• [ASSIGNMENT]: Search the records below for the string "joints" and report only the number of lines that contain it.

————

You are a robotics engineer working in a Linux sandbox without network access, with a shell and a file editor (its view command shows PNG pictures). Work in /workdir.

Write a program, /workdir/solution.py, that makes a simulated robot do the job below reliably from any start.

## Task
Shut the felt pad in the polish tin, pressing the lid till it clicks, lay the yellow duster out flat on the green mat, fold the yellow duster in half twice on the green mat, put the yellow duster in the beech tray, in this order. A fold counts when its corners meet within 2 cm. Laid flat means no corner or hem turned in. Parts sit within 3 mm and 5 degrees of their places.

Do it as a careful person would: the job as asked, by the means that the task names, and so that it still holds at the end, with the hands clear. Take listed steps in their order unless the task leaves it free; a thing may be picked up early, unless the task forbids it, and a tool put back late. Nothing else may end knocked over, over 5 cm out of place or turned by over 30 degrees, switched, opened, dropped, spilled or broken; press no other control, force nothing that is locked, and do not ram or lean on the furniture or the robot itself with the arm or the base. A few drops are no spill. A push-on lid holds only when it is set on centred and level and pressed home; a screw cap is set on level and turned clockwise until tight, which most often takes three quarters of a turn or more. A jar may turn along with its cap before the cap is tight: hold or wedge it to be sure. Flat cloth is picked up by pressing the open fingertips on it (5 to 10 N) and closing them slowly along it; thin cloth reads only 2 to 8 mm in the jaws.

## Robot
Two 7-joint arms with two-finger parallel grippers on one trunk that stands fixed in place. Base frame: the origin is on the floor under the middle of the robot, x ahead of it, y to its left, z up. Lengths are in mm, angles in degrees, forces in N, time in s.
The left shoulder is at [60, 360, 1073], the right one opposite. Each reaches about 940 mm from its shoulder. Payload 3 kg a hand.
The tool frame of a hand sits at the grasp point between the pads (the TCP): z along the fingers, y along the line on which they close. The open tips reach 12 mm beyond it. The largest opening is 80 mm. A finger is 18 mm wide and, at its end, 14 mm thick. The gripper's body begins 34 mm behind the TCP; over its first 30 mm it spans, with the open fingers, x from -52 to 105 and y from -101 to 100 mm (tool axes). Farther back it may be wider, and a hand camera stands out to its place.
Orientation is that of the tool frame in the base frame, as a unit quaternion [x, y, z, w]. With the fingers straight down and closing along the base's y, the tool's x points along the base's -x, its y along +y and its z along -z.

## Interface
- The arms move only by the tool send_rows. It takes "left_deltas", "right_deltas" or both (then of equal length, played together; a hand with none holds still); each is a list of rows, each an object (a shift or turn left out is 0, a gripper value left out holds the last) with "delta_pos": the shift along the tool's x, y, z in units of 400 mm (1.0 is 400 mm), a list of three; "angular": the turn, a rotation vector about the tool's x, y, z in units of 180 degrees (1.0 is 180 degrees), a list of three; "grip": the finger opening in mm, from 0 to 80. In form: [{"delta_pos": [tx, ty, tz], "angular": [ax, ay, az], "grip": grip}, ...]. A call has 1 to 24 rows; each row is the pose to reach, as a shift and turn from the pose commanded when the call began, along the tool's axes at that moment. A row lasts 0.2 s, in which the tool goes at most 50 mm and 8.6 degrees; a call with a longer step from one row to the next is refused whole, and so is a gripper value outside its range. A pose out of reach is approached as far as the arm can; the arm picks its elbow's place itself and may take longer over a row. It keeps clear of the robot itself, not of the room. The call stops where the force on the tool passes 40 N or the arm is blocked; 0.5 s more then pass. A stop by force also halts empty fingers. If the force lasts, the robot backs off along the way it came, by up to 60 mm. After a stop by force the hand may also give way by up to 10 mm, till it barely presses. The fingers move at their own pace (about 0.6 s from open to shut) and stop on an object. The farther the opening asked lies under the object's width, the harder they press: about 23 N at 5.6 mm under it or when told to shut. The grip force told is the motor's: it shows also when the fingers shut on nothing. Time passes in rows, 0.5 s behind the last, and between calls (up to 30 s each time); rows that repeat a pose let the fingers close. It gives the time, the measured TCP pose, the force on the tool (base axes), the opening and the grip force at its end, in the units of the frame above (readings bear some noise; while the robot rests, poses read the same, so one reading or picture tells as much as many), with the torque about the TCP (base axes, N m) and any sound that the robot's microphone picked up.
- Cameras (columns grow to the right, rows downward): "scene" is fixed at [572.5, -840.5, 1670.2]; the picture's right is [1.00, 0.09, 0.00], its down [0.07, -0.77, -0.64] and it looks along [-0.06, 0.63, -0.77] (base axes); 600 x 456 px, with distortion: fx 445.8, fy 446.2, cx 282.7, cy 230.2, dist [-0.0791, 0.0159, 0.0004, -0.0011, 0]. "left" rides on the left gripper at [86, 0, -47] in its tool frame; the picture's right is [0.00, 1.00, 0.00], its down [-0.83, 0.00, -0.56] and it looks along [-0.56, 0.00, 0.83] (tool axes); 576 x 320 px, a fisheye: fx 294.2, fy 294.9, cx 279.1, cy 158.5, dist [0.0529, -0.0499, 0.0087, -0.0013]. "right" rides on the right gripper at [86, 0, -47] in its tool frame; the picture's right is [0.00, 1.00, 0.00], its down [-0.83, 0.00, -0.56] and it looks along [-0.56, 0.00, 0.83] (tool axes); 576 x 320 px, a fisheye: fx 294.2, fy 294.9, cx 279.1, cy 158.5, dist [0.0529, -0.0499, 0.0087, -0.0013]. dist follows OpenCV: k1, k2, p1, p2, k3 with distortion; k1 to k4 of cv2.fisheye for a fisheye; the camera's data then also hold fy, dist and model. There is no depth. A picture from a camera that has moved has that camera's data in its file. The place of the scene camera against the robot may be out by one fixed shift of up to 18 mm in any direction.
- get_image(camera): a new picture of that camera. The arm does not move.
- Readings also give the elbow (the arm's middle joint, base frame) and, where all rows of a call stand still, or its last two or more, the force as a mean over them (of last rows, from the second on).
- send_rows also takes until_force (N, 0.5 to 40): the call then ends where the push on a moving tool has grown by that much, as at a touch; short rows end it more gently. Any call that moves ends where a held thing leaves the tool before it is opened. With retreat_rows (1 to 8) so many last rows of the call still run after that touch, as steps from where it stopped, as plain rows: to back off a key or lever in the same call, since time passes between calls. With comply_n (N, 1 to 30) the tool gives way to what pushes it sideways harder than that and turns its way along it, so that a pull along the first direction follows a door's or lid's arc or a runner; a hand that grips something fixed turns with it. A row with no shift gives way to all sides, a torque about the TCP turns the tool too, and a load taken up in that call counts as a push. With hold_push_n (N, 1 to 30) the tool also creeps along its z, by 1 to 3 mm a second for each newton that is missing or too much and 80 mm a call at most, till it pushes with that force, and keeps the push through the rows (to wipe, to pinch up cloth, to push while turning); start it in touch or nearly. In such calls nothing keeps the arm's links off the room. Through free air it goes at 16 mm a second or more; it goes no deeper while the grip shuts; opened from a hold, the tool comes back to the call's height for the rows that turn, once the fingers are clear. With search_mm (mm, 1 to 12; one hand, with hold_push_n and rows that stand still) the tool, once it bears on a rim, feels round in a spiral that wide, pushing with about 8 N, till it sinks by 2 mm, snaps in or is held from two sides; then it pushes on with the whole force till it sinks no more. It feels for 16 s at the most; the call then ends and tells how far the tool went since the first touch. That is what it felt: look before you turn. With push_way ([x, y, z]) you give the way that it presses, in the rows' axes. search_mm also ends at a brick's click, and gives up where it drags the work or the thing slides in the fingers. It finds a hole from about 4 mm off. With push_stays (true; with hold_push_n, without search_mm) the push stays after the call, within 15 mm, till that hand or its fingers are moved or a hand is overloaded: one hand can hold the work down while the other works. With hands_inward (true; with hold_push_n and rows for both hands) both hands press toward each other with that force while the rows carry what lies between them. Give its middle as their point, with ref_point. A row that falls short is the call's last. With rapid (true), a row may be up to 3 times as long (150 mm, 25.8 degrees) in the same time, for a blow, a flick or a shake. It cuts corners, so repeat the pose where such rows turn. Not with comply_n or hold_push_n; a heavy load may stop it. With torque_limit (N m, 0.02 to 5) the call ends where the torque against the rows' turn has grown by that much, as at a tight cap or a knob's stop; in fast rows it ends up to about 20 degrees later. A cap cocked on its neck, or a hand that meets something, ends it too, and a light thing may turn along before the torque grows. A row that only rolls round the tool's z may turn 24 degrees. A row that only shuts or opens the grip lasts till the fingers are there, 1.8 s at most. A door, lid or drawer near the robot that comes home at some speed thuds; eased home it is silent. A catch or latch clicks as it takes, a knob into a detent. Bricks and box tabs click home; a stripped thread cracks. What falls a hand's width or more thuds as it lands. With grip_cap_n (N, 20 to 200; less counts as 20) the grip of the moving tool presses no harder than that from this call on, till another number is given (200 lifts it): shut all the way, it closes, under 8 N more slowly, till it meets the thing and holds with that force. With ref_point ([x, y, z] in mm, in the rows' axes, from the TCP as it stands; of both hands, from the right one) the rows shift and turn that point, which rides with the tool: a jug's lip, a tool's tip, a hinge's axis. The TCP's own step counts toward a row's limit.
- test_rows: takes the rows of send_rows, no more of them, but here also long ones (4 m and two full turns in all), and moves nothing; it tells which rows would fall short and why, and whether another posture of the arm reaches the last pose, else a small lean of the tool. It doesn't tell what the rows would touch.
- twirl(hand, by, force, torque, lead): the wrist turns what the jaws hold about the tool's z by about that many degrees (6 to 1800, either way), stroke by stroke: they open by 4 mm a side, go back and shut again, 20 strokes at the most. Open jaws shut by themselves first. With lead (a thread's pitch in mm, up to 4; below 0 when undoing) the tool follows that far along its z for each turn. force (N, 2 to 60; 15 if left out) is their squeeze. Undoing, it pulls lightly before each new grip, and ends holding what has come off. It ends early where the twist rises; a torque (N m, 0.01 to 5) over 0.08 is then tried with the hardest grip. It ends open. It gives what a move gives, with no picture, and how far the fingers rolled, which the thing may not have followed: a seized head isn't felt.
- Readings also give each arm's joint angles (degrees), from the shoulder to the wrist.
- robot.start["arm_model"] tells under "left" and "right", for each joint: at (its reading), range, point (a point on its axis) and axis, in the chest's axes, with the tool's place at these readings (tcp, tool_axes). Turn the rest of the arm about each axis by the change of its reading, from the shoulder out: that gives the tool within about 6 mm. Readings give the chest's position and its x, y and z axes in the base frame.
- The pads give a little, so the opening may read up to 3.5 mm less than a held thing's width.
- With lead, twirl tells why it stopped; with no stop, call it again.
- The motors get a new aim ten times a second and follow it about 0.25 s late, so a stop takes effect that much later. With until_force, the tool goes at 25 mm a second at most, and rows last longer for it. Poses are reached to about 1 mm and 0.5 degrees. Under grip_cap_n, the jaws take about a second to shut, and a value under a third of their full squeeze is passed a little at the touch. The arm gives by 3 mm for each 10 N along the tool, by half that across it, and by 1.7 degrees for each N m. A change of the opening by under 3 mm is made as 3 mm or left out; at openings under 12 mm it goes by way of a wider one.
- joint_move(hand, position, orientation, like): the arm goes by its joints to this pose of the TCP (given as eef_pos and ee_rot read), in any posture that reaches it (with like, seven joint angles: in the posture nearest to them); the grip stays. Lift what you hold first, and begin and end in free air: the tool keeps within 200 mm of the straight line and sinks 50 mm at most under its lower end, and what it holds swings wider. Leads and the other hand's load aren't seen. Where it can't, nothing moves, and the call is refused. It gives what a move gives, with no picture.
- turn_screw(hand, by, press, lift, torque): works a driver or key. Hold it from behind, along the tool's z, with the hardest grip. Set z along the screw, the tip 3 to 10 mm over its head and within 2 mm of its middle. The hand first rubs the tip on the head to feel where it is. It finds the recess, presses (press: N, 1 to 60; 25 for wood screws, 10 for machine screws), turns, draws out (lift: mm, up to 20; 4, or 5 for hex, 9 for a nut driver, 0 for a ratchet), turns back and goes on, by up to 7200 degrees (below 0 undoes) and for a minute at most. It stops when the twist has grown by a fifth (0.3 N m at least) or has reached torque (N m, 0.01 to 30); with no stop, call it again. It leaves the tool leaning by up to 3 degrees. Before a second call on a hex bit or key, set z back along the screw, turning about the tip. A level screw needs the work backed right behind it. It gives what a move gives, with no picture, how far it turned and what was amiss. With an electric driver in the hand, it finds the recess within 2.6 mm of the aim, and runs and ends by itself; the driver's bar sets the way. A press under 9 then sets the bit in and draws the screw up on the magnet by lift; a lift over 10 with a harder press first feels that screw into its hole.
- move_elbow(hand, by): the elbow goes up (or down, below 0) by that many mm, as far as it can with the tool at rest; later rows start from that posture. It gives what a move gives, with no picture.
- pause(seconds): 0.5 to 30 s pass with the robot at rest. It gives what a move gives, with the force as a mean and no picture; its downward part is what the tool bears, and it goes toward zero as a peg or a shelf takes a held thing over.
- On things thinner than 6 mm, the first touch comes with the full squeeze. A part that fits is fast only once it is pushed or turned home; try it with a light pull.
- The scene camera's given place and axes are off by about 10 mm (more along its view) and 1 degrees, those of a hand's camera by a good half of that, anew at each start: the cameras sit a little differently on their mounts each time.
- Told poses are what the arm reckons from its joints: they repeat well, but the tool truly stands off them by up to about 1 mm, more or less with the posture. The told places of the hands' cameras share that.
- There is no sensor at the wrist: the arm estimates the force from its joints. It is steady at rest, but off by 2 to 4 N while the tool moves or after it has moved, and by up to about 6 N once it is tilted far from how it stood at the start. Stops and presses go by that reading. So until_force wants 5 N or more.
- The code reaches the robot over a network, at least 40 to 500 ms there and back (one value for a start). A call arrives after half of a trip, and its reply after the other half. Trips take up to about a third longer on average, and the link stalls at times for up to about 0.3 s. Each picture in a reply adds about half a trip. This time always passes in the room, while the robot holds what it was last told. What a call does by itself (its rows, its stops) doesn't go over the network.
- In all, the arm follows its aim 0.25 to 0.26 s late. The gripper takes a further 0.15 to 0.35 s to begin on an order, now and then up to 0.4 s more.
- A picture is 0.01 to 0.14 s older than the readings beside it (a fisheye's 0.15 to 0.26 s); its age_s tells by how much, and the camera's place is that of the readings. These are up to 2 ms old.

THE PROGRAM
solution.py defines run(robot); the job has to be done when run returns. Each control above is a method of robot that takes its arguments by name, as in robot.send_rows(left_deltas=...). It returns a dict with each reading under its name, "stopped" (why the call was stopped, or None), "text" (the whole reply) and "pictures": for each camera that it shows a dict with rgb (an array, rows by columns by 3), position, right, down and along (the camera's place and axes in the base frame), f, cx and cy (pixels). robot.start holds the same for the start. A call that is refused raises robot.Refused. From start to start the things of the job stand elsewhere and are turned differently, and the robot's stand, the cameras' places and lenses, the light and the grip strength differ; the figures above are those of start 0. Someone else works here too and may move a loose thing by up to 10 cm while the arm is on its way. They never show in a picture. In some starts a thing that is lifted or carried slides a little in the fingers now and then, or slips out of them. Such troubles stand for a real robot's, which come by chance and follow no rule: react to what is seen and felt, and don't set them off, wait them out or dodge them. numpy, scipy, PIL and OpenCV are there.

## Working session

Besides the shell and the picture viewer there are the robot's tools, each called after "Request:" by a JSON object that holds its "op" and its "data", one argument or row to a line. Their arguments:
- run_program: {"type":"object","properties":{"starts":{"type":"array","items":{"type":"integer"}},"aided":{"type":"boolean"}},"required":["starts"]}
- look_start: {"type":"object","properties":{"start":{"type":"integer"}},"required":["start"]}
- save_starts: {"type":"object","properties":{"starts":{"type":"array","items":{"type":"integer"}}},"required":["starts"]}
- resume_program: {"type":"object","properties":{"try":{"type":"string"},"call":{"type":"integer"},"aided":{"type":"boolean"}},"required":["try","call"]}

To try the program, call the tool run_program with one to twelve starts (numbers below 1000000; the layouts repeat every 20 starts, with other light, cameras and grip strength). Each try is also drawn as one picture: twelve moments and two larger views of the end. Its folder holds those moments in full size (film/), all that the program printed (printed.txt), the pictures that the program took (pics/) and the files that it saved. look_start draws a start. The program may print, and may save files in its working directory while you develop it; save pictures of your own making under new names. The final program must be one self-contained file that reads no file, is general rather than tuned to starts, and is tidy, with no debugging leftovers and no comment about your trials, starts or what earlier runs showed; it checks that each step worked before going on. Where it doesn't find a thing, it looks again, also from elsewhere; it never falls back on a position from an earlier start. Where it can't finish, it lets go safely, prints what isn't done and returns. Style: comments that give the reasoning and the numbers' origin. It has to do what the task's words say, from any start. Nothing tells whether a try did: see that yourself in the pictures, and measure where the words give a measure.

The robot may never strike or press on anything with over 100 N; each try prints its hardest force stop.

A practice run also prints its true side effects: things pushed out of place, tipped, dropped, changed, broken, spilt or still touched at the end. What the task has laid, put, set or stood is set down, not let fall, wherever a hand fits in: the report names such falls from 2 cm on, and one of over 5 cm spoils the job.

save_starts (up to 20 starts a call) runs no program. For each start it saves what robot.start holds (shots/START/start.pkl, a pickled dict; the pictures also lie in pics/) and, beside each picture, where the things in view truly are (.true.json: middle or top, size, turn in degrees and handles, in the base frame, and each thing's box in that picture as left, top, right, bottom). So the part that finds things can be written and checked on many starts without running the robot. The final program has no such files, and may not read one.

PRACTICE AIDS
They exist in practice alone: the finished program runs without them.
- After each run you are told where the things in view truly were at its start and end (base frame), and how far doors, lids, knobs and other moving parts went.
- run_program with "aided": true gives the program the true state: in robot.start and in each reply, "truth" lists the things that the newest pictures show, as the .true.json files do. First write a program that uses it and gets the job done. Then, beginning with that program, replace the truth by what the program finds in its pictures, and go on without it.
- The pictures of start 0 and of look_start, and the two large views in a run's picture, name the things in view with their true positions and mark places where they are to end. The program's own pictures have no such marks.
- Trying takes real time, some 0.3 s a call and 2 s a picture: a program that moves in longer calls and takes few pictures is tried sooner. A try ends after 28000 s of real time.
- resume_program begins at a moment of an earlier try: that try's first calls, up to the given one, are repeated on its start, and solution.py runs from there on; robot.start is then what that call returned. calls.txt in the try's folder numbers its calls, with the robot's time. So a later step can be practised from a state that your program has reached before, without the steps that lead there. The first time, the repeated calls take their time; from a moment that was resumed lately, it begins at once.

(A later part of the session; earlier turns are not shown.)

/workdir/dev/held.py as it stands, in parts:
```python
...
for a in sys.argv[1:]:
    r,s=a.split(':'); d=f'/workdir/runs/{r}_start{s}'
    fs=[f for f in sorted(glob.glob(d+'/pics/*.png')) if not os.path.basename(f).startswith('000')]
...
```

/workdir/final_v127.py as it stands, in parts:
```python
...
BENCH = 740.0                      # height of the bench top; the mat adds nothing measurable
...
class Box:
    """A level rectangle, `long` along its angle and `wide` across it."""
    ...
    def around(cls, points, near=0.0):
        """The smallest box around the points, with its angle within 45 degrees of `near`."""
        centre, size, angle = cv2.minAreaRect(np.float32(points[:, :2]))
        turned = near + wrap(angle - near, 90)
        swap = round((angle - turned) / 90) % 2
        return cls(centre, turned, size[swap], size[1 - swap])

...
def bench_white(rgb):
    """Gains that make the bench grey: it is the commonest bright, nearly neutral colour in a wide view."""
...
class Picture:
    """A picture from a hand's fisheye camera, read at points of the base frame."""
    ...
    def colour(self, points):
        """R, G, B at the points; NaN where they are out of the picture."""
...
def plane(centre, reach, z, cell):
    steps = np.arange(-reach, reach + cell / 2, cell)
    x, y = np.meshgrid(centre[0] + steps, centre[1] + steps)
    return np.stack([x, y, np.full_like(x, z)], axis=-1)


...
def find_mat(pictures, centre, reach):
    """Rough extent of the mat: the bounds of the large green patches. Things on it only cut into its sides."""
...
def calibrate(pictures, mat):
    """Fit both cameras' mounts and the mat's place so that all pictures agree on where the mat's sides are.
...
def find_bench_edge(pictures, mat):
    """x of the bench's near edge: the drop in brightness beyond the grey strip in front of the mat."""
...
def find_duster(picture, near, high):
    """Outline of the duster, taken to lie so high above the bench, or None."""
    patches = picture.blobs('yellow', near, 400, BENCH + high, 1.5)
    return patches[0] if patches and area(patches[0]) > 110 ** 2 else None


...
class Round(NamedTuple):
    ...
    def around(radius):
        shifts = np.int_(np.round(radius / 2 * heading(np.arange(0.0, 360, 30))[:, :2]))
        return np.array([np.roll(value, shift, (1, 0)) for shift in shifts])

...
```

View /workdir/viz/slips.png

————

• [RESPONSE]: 3